Checking out the 2023 tax returns of Biden and Harris
Saturday, April 20, 2024
April 15 was Tax Day for most of us. That included President Joe Biden and First Lady Jill Biden, as well as Vice President Kamala Harris and Second Gentleman Doug Emhoff.
When Biden and Harris took office, they reinstated the annual tradition of our country's top elected officials voluntarily releasing their tax filings.
The 2023 tax year returns of the Bidens and Harris/Emhoff earn this weekend's Saturday Shout Out.
You can see the details at the White House's official Tax Returns online page. In addition to this year's filings, there are links to the returns filed by the president and vice president since they took office.
If you're not ready yet to flip through the Biden's 29 pages of tax details sent this year to the Internal Revenue Service, or the 40-page filing by Harris and Emhoff, here are some highlights.
Adjusted gross income: The President and First Lady Jill Biden made a combined federal adjusted gross income (AGI) of $619,976 in 2023, which is about 7 percent more than they reported in 2022. They paid combined federal income tax of $146,629 this year, for an effective tax rate of almost 23.7 percent.

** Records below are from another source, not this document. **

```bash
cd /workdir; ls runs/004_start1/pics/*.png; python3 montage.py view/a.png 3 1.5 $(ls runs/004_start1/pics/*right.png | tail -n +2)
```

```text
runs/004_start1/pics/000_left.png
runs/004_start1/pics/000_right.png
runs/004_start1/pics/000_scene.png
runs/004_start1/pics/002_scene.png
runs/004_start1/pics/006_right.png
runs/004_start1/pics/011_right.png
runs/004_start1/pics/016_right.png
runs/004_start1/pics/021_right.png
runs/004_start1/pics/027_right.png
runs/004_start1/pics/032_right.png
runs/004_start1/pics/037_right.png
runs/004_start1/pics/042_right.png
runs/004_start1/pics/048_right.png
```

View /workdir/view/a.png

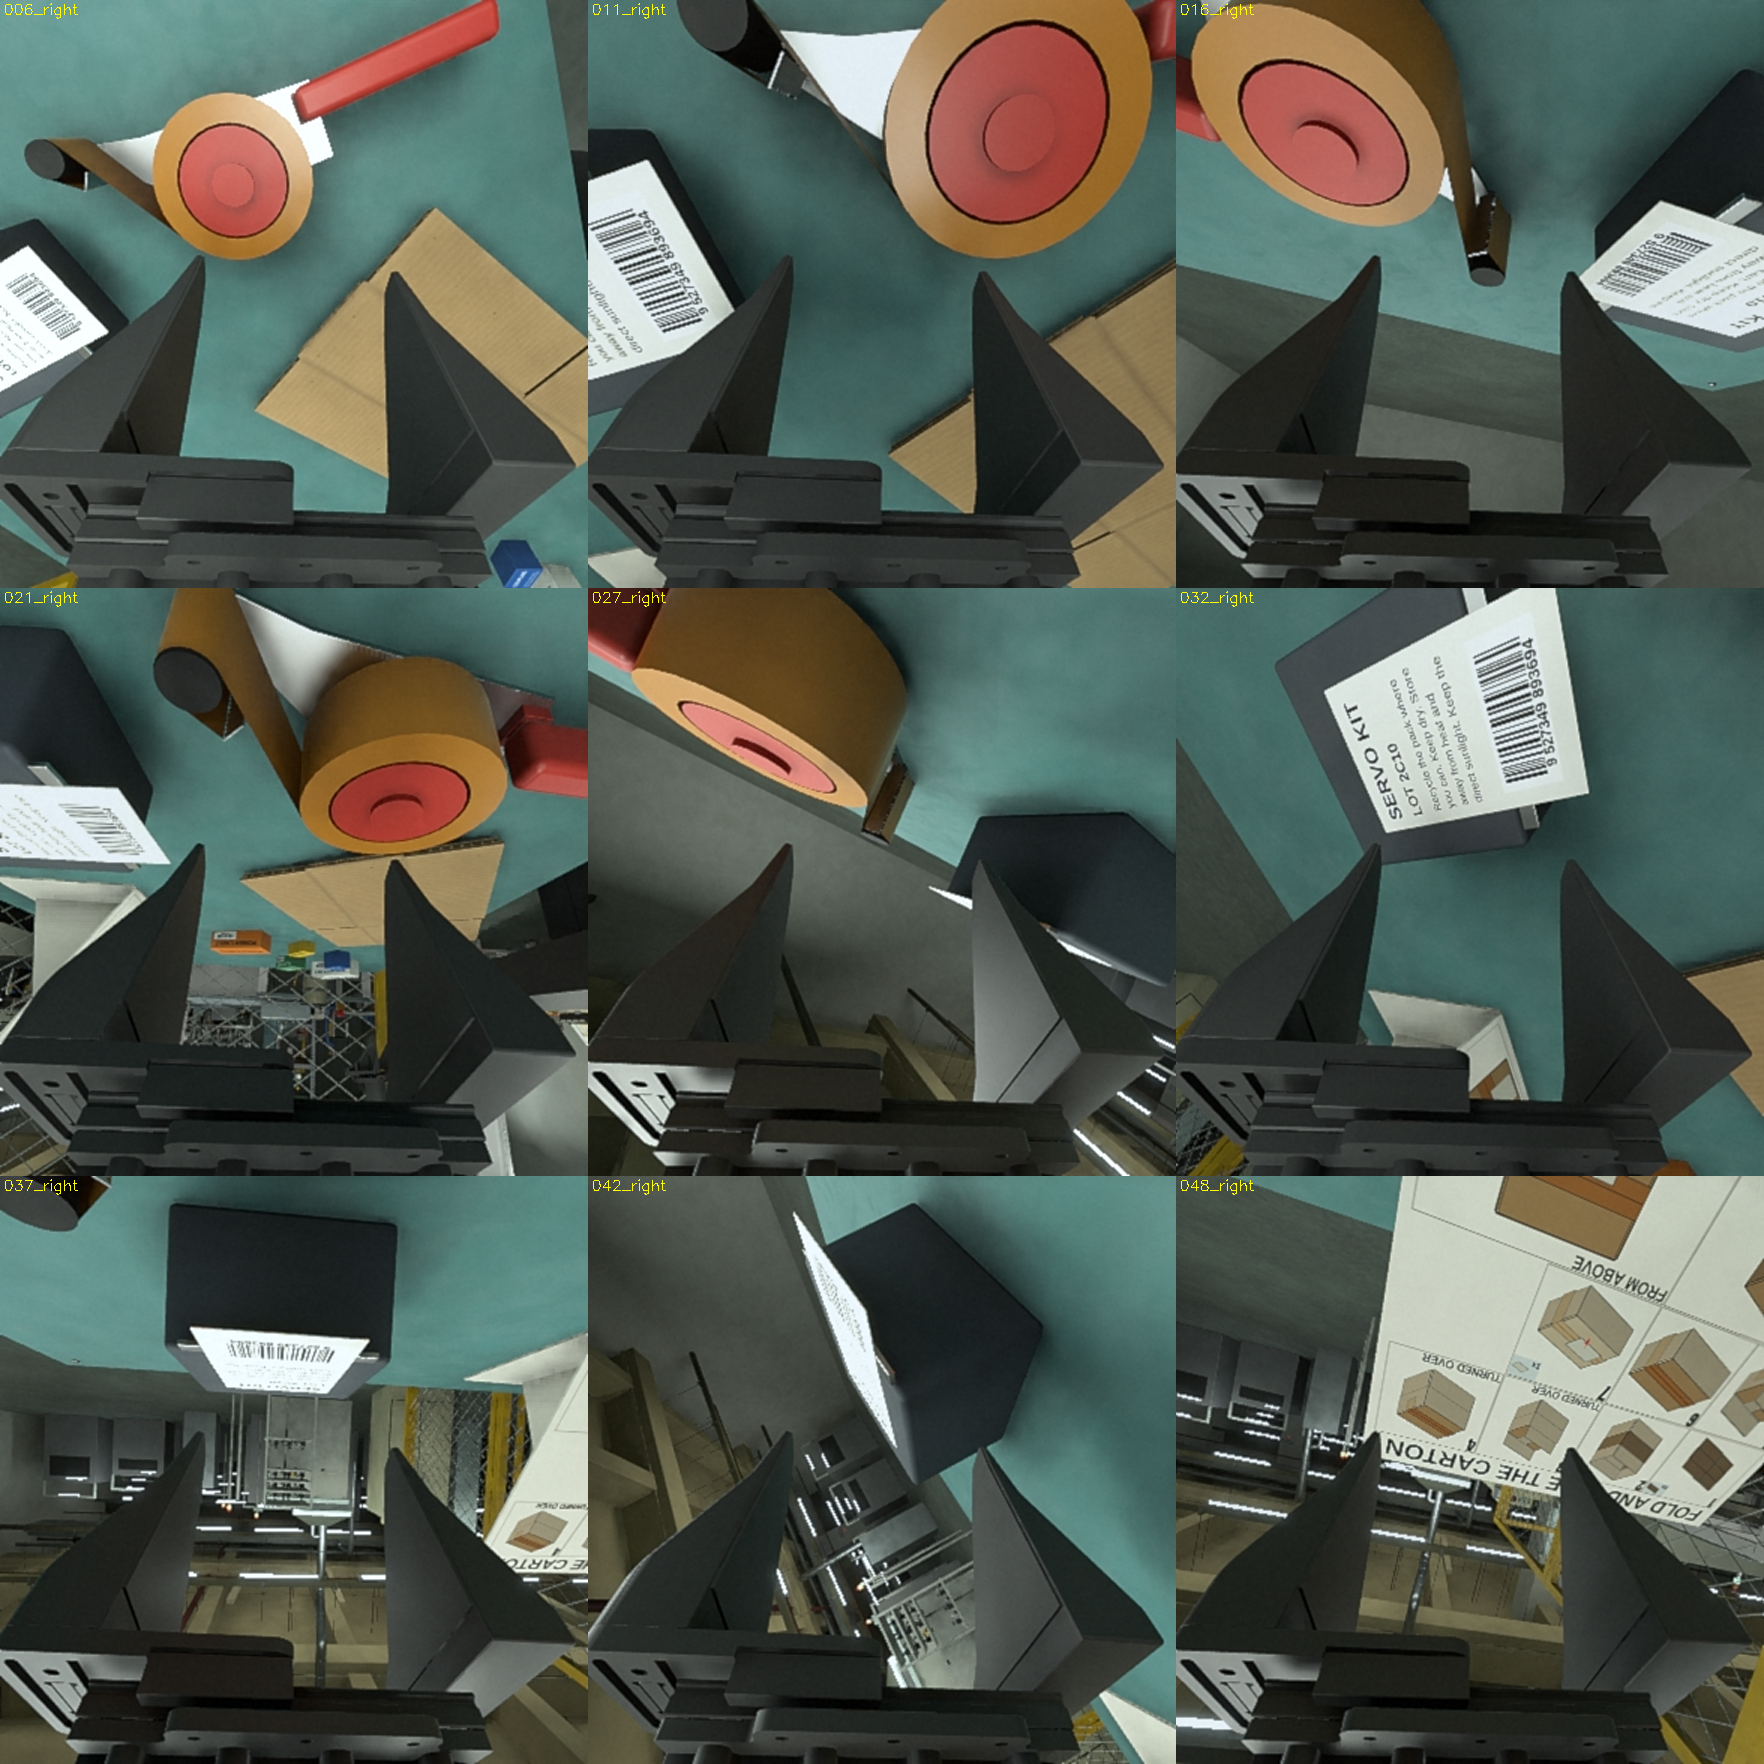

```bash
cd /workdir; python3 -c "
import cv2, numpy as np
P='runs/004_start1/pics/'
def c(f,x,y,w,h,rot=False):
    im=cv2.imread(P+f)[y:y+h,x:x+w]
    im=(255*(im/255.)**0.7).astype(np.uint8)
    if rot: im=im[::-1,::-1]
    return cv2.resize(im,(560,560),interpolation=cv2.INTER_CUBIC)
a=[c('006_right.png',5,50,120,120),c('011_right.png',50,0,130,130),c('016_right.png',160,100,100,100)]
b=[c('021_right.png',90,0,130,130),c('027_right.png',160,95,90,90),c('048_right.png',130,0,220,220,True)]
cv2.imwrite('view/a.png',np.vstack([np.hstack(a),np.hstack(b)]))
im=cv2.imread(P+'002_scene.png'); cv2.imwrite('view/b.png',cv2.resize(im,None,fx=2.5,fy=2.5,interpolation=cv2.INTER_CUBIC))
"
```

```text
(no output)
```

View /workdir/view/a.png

Harris' and Emhoff's AGI was $450,299 in 2023, which was slightly lower than their 2022 amount. Their federal tax liability of $88,570 represents an effective tax rate of 19.7 percent.
Most of the income for both couples was from salaries. That meant that like most U.S. taxpayers, they covered the bulk of their tax bills via federal and state taxes withheld from those earnings.
State taxes: Speaking of state taxes, the Bidens' Delaware state income tax bill for 2023 was $30,908. Mrs. Biden also paid $3,549 in income tax to Virginia, where she works as a community college professor.
The vice president and her husband paid state taxes of $15,167 to California, their official place of residency, and the District of Columbia, where $11,599 was due from Emhoff's earning as an attorney and professor at Georgetown University's Law Center.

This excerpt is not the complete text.